Optically active organoboron compounds are essential ingredients for medicines and functional materials such as liquid crystals. In particular, because compounds with an oxygen atom existing very close to a boron atom can become the basic structure for medicines, researchers around the world have strived to develop a method to synthesize such compounds. However, success eluded them because of difficulties associated with designing catalysts.

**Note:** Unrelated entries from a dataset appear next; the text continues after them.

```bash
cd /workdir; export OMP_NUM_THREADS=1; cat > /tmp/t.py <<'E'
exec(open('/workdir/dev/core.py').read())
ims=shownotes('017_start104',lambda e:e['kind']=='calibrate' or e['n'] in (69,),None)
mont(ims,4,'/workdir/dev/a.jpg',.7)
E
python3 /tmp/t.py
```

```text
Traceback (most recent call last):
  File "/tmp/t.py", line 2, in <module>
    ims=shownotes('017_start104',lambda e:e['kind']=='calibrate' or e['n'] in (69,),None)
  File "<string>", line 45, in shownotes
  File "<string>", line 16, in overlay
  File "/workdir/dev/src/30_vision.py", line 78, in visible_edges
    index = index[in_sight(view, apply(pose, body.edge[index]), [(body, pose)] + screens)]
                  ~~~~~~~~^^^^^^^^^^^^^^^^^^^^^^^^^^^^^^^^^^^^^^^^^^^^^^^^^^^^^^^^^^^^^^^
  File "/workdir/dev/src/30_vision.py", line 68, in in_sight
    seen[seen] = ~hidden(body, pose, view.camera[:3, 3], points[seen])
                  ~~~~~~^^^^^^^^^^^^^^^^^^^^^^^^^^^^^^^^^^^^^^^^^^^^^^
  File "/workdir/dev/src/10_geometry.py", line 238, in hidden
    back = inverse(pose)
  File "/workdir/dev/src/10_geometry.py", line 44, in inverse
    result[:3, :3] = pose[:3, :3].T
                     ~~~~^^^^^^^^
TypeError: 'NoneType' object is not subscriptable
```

The research team led by Professor Hajime Ito of Hokkaido University’s Graduate School of Engineering, who succeeded in synthesizing optically active organoboron compounds by the borylation of aldehydes a few years ago, used ketone compounds in this research. Ketone compounds are considered to be more difficult than aldehydes to use in asymmetric syntheses.

The team has been improving catalysts to synthesize optically active organoboron compounds since it developed a method for the borylation of organic compounds via a copper (I) catalyst in 2000. In this latest research project, the team members – mainly Dr. Koji Kubota and Shun Osaki of Hokkaido University – conducted experiments to find a suitable catalyst for the borylation of ketones. They found that a type of catalyst element called chiral NHC complex is suitable for the asymmetric borylation of ketones.

According to their findings, ketones reacted efficiently with diboron in the presence of a copper (I)/chiral NHC complex to furnish optically active organoboron compounds. More than ten different types of ketones reacted efficiently under the same conditions. The researchers analyzed how the catalyst works by analyzing the reactions using computational chemistry methods.

“Optically active organoborons formed by our methods can be used to synthesize candidate compounds for medicines and functional materials. The catalytic mechanism we revealed by computational analysis should help develop more efficient catalysts,” says the corresponding author Hajime Ito. The researchers plan to investigate whether the new method can be applied to other compounds such as ketimines, which are generally regarded as difficult to use in asymmetric syntheses.